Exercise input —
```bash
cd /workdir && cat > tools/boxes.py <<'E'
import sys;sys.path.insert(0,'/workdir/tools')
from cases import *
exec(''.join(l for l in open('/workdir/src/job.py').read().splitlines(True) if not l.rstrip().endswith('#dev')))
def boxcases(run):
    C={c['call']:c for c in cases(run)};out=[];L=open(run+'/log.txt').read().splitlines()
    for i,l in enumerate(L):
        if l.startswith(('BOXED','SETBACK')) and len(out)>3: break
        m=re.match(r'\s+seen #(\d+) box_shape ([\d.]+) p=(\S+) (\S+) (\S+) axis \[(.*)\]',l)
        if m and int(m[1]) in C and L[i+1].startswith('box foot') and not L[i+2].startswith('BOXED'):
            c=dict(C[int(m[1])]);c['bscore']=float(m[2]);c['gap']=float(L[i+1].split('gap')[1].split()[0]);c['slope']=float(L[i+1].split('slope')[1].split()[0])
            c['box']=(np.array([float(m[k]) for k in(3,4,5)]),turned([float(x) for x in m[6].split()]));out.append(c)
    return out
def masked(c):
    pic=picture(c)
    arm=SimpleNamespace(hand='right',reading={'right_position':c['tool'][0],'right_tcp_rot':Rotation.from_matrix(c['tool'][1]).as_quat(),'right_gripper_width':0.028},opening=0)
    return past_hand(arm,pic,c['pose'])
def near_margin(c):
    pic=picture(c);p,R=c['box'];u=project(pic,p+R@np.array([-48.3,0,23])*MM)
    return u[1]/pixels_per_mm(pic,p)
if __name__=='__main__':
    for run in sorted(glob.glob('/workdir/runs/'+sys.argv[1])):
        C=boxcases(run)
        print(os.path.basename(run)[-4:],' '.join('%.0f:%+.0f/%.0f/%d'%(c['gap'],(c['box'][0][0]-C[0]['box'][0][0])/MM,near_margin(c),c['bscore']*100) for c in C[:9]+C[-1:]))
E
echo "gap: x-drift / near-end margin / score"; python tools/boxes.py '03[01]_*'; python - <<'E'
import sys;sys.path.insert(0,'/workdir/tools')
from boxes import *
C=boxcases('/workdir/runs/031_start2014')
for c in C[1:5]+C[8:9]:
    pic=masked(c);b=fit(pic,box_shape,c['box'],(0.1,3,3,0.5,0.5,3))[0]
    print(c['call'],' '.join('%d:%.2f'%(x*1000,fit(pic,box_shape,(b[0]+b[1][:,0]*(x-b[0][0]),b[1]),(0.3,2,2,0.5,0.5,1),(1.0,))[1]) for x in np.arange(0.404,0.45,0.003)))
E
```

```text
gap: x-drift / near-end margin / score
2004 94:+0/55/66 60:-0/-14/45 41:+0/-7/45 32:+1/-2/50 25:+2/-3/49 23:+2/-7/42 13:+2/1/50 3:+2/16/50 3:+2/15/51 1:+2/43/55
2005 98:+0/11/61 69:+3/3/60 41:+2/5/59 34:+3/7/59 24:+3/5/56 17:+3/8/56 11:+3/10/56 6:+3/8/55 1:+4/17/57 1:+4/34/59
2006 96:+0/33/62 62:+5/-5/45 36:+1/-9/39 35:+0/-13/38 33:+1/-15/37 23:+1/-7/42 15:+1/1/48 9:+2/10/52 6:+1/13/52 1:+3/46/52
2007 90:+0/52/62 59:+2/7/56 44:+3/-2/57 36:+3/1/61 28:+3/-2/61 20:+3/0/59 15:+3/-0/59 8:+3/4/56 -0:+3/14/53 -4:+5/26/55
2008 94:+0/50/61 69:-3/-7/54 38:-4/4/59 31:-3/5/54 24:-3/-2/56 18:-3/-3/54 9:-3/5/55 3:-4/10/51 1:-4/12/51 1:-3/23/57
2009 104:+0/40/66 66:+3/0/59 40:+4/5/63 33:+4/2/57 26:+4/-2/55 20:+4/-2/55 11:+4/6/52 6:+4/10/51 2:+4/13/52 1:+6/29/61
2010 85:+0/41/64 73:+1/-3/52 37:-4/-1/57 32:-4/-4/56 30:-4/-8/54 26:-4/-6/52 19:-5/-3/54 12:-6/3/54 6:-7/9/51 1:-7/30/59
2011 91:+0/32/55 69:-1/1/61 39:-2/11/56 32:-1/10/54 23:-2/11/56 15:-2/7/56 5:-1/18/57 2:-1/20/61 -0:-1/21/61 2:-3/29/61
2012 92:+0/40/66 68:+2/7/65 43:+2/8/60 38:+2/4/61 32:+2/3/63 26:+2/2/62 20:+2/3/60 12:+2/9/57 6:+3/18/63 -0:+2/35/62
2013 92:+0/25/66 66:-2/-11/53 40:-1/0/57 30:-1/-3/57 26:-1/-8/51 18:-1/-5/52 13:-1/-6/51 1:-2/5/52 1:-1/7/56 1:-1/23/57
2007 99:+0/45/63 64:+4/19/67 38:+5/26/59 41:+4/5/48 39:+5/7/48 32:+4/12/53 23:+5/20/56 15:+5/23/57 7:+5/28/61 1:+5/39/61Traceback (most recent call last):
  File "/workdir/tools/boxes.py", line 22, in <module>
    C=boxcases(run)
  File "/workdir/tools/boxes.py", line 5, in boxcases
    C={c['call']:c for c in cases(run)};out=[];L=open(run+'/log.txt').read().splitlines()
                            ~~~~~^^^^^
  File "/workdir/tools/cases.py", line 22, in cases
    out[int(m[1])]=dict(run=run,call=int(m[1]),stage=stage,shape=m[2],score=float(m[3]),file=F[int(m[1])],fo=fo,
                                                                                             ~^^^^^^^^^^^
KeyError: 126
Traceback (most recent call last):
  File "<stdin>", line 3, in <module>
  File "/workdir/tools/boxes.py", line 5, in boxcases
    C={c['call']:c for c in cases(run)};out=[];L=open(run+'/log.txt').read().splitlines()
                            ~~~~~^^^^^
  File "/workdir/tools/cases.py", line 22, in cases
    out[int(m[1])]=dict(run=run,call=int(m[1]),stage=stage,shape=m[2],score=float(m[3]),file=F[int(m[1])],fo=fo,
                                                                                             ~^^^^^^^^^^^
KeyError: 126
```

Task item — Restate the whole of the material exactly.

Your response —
```bash
cd /workdir && cat > tools/boxes.py <<'E'
import sys;sys.path.insert(0,'/workdir/tools')
from cases import *
exec(''.join(l for l in open('/workdir/src/job.py').read().splitlines(True) if not l.rstrip().endswith('#dev')))
def boxcases(run):
    C={c['call']:c for c in cases(run)};out=[];L=open(run+'/log.txt').read().splitlines()
    for i,l in enumerate(L):
        if l.startswith(('BOXED','SETBACK')) and len(out)>3: break
        m=re.match(r'\s+seen #(\d+) box_shape ([\d.]+) p=(\S+) (\S+) (\S+) axis \[(.*)\]',l)
        if m and int(m[1]) in C and L[i+1].startswith('box foot') and not L[i+2].startswith('BOXED'):
            c=dict(C[int(m[1])]);c['bscore']=float(m[2]);c['gap']=float(L[i+1].split('gap')[1].split()[0]);c['slope']=float(L[i+1].split('slope')[1].split()[0])
            c['box']=(np.array([float(m[k]) for k in(3,4,5)]),turned([float(x) for x in m[6].split()]));out.append(c)
    return out
def masked(c):
    pic=picture(c)
    arm=SimpleNamespace(hand='right',reading={'right_position':c['tool'][0],'right_tcp_rot':Rotation.from_matrix(c['tool'][1]).as_quat(),'right_gripper_width':0.028},opening=0)
    return past_hand(arm,pic,c['pose'])
def near_margin(c):
    pic=picture(c);p,R=c['box'];u=project(pic,p+R@np.array([-48.3,0,23])*MM)
    return u[1]/pixels_per_mm(pic,p)
if __name__=='__main__':
    for run in sorted(glob.glob('/workdir/runs/'+sys.argv[1])):
        C=boxcases(run)
        print(os.path.basename(run)[-4:],' '.join('%.0f:%+.0f/%.0f/%d'%(c['gap'],(c['box'][0][0]-C[0]['box'][0][0])/MM,near_margin(c),c['bscore']*100) for c in C[:9]+C[-1:]))
E
echo "gap: x-drift / near-end margin / score"; python tools/boxes.py '03[01]_*'; python - <<'E'
import sys;sys.path.insert(0,'/workdir/tools')
from boxes import *
C=boxcases('/workdir/runs/031_start2014')
for c in C[1:5]+C[8:9]:
    pic=masked(c);b=fit(pic,box_shape,c['box'],(0.1,3,3,0.5,0.5,3))[0]
    print(c['call'],' '.join('%d:%.2f'%(x*1000,fit(pic,box_shape,(b[0]+b[1][:,0]*(x-b[0][0]),b[1]),(0.3,2,2,0.5,0.5,1),(1.0,))[1]) for x in np.arange(0.404,0.45,0.003)))
E
```

```text
gap: x-drift / near-end margin / score
2004 94:+0/55/66 60:-0/-14/45 41:+0/-7/45 32:+1/-2/50 25:+2/-3/49 23:+2/-7/42 13:+2/1/50 3:+2/16/50 3:+2/15/51 1:+2/43/55
2005 98:+0/11/61 69:+3/3/60 41:+2/5/59 34:+3/7/59 24:+3/5/56 17:+3/8/56 11:+3/10/56 6:+3/8/55 1:+4/17/57 1:+4/34/59
2006 96:+0/33/62 62:+5/-5/45 36:+1/-9/39 35:+0/-13/38 33:+1/-15/37 23:+1/-7/42 15:+1/1/48 9:+2/10/52 6:+1/13/52 1:+3/46/52
2007 90:+0/52/62 59:+2/7/56 44:+3/-2/57 36:+3/1/61 28:+3/-2/61 20:+3/0/59 15:+3/-0/59 8:+3/4/56 -0:+3/14/53 -4:+5/26/55
2008 94:+0/50/61 69:-3/-7/54 38:-4/4/59 31:-3/5/54 24:-3/-2/56 18:-3/-3/54 9:-3/5/55 3:-4/10/51 1:-4/12/51 1:-3/23/57
2009 104:+0/40/66 66:+3/0/59 40:+4/5/63 33:+4/2/57 26:+4/-2/55 20:+4/-2/55 11:+4/6/52 6:+4/10/51 2:+4/13/52 1:+6/29/61
2010 85:+0/41/64 73:+1/-3/52 37:-4/-1/57 32:-4/-4/56 30:-4/-8/54 26:-4/-6/52 19:-5/-3/54 12:-6/3/54 6:-7/9/51 1:-7/30/59
2011 91:+0/32/55 69:-1/1/61 39:-2/11/56 32:-1/10/54 23:-2/11/56 15:-2/7/56 5:-1/18/57 2:-1/20/61 -0:-1/21/61 2:-3/29/61
2012 92:+0/40/66 68:+2/7/65 43:+2/8/60 38:+2/4/61 32:+2/3/63 26:+2/2/62 20:+2/3/60 12:+2/9/57 6:+3/18/63 -0:+2/35/62
2013 92:+0/25/66 66:-2/-11/53 40:-1/0/57 30:-1/-3/57 26:-1/-8/51 18:-1/-5/52 13:-1/-6/51 1:-2/5/52 1:-1/7/56 1:-1/23/57
2007 99:+0/45/63 64:+4/19/67 38:+5/26/59 41:+4/5/48 39:+5/7/48 32:+4/12/53 23:+5/20/56 15:+5/23/57 7:+5/28/61 1:+5/39/61Traceback (most recent call last):
  File "/workdir/tools/boxes.py", line 22, in <module>
    C=boxcases(run)
  File "/workdir/tools/boxes.py", line 5, in boxcases
    C={c['call']:c for c in cases(run)};out=[];L=open(run+'/log.txt').read().splitlines()
                            ~~~~~^^^^^
  File "/workdir/tools/cases.py", line 22, in cases
    out[int(m[1])]=dict(run=run,call=int(m[1]),stage=stage,shape=m[2],score=float(m[3]),file=F[int(m[1])],fo=fo,
                                                                                             ~^^^^^^^^^^^
KeyError: 126
Traceback (most recent call last):
  File "<stdin>", line 3, in <module>
  File "/workdir/tools/boxes.py", line 5, in boxcases
    C={c['call']:c for c in cases(run)};out=[];L=open(run+'/log.txt').read().splitlines()
                            ~~~~~^^^^^
  File "/workdir/tools/cases.py", line 22, in cases
    out[int(m[1])]=dict(run=run,call=int(m[1]),stage=stage,shape=m[2],score=float(m[3]),file=F[int(m[1])],fo=fo,
                                                                                             ~^^^^^^^^^^^
KeyError: 126
```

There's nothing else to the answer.